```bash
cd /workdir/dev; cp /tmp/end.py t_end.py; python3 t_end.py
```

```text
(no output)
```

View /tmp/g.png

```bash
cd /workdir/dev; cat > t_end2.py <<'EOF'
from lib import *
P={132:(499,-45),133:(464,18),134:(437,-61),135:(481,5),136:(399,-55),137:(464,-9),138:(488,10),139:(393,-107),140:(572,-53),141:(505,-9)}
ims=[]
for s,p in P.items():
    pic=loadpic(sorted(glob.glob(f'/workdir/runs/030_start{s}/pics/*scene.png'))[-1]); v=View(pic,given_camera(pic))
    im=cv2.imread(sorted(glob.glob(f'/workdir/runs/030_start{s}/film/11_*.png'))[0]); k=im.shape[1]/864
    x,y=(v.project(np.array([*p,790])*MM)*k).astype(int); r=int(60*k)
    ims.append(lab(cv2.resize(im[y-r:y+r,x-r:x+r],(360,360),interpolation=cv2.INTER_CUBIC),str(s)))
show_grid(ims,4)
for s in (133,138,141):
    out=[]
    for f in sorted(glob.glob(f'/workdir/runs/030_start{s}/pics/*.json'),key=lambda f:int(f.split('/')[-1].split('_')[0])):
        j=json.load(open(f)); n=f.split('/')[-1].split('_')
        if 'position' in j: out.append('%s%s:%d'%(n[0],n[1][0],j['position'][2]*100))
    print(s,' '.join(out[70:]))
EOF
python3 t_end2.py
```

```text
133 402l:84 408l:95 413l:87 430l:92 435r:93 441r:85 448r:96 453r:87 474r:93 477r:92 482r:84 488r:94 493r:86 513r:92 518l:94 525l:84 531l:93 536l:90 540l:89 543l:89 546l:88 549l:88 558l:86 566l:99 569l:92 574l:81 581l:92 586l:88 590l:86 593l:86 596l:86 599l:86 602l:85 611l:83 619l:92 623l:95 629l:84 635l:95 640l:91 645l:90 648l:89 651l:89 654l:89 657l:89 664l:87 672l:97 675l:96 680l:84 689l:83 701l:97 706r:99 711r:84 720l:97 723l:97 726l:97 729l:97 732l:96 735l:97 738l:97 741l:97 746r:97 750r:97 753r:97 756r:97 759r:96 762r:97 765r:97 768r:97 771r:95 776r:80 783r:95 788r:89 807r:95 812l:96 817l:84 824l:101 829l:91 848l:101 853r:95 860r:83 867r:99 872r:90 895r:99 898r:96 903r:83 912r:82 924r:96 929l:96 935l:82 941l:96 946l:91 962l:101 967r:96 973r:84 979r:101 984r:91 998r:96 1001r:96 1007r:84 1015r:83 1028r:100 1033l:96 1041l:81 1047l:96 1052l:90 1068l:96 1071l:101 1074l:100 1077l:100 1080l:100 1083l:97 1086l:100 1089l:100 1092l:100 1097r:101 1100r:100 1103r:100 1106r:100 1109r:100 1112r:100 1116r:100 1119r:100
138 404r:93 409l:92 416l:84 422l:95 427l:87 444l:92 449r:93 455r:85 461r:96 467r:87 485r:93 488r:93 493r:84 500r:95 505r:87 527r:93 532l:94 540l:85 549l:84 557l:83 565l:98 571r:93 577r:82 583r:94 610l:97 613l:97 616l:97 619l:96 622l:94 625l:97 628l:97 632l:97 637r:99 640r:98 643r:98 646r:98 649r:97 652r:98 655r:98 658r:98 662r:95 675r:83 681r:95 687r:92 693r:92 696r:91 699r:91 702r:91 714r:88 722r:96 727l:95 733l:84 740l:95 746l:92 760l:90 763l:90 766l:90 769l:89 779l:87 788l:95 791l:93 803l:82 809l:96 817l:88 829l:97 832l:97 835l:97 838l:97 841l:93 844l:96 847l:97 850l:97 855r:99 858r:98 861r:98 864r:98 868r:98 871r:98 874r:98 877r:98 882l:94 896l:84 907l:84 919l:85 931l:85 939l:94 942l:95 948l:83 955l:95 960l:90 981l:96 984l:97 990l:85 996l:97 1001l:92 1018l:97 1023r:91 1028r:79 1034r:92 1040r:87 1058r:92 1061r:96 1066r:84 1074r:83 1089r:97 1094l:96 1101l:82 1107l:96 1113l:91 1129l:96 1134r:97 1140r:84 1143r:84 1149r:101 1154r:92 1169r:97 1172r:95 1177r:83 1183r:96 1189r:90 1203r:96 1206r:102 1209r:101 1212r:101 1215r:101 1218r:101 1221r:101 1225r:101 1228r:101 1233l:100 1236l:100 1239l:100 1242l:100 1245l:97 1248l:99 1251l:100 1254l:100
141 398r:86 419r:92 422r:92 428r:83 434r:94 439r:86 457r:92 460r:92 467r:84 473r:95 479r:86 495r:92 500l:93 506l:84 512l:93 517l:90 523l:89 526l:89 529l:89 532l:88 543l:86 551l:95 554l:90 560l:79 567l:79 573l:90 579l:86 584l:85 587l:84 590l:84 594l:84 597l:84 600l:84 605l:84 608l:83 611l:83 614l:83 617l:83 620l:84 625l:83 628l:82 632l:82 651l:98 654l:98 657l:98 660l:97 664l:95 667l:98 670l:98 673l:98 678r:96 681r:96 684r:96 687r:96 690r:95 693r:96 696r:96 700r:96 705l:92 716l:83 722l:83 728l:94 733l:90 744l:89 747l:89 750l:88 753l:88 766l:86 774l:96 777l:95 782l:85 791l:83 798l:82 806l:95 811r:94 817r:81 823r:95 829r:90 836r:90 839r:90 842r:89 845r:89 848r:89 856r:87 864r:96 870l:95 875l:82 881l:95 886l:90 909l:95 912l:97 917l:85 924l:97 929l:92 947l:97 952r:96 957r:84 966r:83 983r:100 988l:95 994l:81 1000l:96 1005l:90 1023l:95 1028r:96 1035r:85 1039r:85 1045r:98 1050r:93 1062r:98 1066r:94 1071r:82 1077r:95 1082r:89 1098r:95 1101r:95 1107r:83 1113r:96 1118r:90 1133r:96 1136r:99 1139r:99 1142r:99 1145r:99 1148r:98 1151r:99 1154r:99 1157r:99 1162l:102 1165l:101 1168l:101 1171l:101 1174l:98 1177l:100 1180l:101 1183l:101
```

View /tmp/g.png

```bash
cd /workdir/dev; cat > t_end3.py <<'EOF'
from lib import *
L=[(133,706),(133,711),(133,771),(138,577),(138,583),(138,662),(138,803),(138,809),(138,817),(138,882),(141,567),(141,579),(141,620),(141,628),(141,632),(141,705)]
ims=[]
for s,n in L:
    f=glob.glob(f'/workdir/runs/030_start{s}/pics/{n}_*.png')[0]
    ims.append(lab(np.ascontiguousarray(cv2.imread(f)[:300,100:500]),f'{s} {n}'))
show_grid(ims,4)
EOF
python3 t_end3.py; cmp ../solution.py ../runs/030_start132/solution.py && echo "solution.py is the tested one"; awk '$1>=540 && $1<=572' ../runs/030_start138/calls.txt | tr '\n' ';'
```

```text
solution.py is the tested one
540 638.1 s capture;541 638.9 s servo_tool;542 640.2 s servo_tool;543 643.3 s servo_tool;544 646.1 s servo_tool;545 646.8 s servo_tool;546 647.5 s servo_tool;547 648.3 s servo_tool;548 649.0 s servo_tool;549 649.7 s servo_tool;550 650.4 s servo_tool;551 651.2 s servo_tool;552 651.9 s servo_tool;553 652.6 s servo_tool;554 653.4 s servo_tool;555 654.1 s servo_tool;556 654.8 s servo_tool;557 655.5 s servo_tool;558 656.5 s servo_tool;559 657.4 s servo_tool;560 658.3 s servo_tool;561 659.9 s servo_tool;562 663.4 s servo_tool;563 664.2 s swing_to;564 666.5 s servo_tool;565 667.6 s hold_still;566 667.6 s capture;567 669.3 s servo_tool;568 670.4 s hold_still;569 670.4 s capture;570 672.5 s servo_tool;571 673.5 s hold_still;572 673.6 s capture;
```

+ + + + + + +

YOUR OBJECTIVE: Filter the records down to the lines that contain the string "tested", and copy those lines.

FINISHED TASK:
python3 t_end3.py; cmp ../solution.py ../runs/030_start132/solution.py && echo "solution.py is the tested one"; awk '$1>=540 && $1<=572' ../runs/030_start138/calls.txt | tr '\n' ';'
solution.py is the tested one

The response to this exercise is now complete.